ARCHITECTURAL PROFILE
The Torre Seis building intends to insert itself in the city as an atypical piece of Quito’s contemporary office design. The proposal seeks an expression in which volume plasticity and materiality predominate. Torre Seis is a building with a significant ecological awareness, as it seeks to connect street and city through public and semi-public spaces that reinforce its urbanity.
The building is nonconforming in the sense that it does not try to permeate, like most office buildings, through large panes of glass. Instead, it is wrapped in a solid skin of exposed concrete that breaks depending on the different visual foci of the buildings urban orientation towards the city. This skin is made up of exposed concrete modules, therefore allowing an ease of clean and low-maintenance construction. When contrasting with the glass panels, the concrete envelope combines the desired plastic and sculptural conditions for its volume and also regulates internal thermal impact.
PERMEABILITY AND PUBLIC SPACE
Since the site has two fronts at an important intersection, a corner plaza has been created both for building users and public life. The design of green areas with trees and urban furniture makes this congested corner a pleasant space for pedestrian life and urban dynamics. Facing its main front, the Argentina park was of special influence for the building and its plaza. Through a triple-height outdoor covered space, you enter the main lobby where a large glass screen links the outdoor plaza with a double-height space, thus humanizing the scale of the tower at street level.
SUSTAINABILITY
Sustainability was a very important aspect in the design and performance of the building. Having achieved a LEED SILVER certification, the intention of both the promoters and the architects was to exceed the conventional in terms of ecological contributions.
Torre Seis has several wooded plant surfaces that invigorate the exterior spaces of the building at different heights. Vegetation is abundant and overflows at various points of the building, making it highly visible from various points of the city. On the roof terrace, a large garden park, endemic plants, trails, and leisure spaces are present for the enjoyment of its users as they witness stunning views of the Pichincha volcano.
Given the site’s adjacency to an “Eco Vía” public transportation stop, Torre Seis encourages the use and benefit of public transport and bicycles. The building complies with the minimum number of parking spaces required by local building code, while additionally providing 30 parking spaces for bicycles and low-emission vehicles.

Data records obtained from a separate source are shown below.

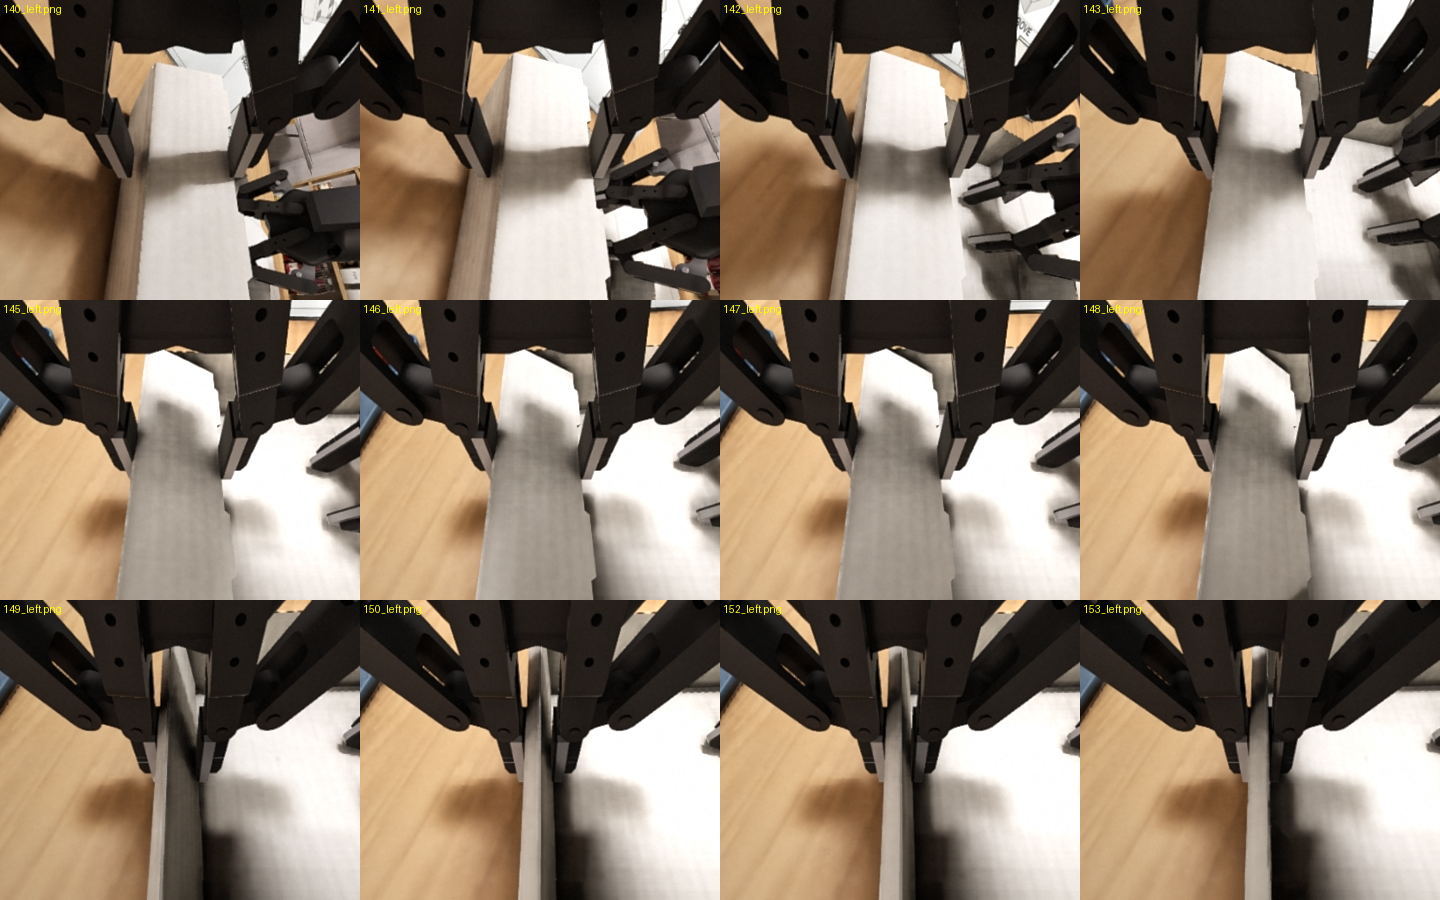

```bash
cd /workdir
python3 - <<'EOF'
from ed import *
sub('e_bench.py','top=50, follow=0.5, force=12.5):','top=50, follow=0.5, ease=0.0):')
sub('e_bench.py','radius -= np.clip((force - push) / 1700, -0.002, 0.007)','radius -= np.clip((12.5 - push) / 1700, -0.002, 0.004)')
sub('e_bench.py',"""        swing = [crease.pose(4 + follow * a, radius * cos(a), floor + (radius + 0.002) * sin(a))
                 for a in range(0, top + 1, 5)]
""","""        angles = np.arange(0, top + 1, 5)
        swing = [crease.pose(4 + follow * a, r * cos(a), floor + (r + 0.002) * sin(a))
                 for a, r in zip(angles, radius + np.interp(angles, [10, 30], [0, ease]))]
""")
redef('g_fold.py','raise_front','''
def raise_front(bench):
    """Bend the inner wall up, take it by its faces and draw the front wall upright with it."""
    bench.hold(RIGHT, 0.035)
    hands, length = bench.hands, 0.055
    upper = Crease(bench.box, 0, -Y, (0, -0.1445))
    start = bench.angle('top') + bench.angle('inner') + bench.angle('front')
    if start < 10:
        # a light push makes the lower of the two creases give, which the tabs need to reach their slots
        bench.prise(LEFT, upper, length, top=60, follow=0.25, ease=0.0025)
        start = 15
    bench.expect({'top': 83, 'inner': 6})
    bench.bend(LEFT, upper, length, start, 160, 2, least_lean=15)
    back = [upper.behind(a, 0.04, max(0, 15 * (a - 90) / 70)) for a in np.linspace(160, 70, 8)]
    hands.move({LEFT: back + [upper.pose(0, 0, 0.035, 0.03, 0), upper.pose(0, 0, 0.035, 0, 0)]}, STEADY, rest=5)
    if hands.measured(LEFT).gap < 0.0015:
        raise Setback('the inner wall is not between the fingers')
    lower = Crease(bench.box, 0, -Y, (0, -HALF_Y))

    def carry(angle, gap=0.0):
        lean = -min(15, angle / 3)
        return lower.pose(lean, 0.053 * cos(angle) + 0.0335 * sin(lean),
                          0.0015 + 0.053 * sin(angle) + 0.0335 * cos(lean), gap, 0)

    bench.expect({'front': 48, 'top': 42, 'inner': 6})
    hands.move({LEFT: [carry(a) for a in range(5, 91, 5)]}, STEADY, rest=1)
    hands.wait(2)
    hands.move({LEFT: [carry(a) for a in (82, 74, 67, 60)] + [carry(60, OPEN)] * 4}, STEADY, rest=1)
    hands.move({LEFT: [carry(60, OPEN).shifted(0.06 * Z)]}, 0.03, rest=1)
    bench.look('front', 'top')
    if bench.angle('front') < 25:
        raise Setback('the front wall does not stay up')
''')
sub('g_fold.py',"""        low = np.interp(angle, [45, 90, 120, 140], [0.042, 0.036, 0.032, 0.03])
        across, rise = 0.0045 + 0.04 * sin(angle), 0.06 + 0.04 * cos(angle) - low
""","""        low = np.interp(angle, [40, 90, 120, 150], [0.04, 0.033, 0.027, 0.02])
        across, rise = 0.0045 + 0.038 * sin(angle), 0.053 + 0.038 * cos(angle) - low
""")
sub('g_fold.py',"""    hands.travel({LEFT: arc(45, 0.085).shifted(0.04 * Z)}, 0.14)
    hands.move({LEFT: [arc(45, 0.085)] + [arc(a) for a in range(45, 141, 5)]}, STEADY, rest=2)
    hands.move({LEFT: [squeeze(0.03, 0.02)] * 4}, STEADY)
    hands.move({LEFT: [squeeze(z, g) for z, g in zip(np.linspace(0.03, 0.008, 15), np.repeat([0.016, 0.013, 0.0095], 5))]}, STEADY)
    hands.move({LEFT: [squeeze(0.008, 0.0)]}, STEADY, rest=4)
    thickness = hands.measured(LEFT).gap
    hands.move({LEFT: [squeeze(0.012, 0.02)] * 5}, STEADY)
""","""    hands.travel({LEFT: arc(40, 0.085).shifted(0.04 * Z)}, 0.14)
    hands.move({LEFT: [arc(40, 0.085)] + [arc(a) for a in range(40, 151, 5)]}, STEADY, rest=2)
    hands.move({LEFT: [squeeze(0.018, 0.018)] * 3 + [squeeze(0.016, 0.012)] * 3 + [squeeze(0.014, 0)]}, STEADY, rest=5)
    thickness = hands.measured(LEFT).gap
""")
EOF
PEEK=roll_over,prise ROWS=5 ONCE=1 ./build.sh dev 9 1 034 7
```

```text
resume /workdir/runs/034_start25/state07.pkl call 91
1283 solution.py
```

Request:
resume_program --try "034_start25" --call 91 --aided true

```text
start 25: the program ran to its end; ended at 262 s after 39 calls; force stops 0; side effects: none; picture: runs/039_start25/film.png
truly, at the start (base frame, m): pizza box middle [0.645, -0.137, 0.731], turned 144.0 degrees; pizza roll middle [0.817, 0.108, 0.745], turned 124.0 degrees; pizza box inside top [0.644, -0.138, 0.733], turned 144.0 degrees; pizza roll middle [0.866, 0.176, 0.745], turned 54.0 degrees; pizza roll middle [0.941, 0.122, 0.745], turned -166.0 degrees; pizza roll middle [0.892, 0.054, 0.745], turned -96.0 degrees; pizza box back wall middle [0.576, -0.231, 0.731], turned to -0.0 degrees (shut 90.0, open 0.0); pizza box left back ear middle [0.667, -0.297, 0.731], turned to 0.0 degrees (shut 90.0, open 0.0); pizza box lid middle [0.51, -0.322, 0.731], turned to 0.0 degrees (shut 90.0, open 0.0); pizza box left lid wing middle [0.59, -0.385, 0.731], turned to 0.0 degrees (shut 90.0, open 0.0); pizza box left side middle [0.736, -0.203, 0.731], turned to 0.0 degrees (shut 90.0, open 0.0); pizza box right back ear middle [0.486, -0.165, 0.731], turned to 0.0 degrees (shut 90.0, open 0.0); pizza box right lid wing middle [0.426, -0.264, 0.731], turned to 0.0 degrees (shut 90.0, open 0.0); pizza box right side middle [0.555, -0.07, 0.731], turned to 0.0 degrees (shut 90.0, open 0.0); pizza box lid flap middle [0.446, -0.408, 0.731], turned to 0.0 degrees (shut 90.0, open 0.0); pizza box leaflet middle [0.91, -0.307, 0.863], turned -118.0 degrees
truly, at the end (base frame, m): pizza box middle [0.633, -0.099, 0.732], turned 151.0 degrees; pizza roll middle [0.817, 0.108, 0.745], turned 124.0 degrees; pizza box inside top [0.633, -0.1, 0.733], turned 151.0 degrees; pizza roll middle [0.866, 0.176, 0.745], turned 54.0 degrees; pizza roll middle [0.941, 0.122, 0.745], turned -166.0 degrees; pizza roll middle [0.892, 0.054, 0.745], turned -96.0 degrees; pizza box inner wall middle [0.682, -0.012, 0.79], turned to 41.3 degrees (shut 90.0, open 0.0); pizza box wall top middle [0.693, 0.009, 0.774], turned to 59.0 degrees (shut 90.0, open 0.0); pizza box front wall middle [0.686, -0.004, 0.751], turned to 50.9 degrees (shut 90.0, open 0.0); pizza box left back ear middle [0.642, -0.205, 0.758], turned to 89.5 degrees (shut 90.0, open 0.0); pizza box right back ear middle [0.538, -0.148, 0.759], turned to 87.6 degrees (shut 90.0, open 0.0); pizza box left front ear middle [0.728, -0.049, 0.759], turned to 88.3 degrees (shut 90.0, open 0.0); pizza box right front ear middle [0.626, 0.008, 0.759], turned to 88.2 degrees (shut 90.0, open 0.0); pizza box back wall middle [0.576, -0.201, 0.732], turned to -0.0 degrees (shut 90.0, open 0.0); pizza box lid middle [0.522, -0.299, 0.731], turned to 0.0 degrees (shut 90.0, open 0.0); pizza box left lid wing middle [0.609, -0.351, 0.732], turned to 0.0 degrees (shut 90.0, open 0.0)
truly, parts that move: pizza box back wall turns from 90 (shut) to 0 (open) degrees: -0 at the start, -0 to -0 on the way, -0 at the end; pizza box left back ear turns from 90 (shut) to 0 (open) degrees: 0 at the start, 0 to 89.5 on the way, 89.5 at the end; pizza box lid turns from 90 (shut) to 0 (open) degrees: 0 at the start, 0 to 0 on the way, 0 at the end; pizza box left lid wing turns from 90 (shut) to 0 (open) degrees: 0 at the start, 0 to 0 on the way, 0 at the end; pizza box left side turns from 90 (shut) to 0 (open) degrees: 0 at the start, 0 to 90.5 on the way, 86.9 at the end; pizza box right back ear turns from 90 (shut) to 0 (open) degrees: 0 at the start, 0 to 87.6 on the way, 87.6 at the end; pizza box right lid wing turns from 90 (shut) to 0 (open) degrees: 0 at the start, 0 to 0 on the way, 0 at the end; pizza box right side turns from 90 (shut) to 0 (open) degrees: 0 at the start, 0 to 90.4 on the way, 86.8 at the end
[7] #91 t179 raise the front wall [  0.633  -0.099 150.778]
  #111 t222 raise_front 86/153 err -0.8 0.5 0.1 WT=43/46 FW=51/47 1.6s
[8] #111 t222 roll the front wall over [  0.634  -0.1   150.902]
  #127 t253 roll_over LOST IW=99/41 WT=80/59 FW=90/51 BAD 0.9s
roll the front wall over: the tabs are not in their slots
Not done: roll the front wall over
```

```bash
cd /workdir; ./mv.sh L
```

The project specifications propose efficiency in the performance of the building towards optimum comfort of its users in matters of air conditioning, temperature control, sunlight, and recreational areas. All windows are low-emission chamber glass with thermal and acoustic properties required by LEED certification. The outer skin is made up of low maintenance exposed concrete panels that also contribute to thermal control of the interiors by reflecting heat on sunny days. The use of concrete, as opposed to other local materials, minimizes the transport of raw materials to the construction site as well.
In its facade with the highest solar incidence, which coincidentally offers the best views, we opted for horizontal shaders that double the effectiveness of the glass used.
These and other aspects of the project contributed towards its LEED SILVER certification, as well as the project’s vision for a better ecological conservation of the city.
CITY AND ART
The promoters vision to carry out a project of not only architectural, but also of cultural contribution led them to call for an artwork contest for both the interior and exterior of the building. Consequently, two large-format pieces from Marcelo Aguirre and Juana Cordova now decorate the lobby and the covered plaza respectively. This lost tradition of bestowing buildings with art pieces has now been recovered in Torre Seis, where architecture and art converse once again, providing a cultural legacy for its users and passers-by who choose to walk our city.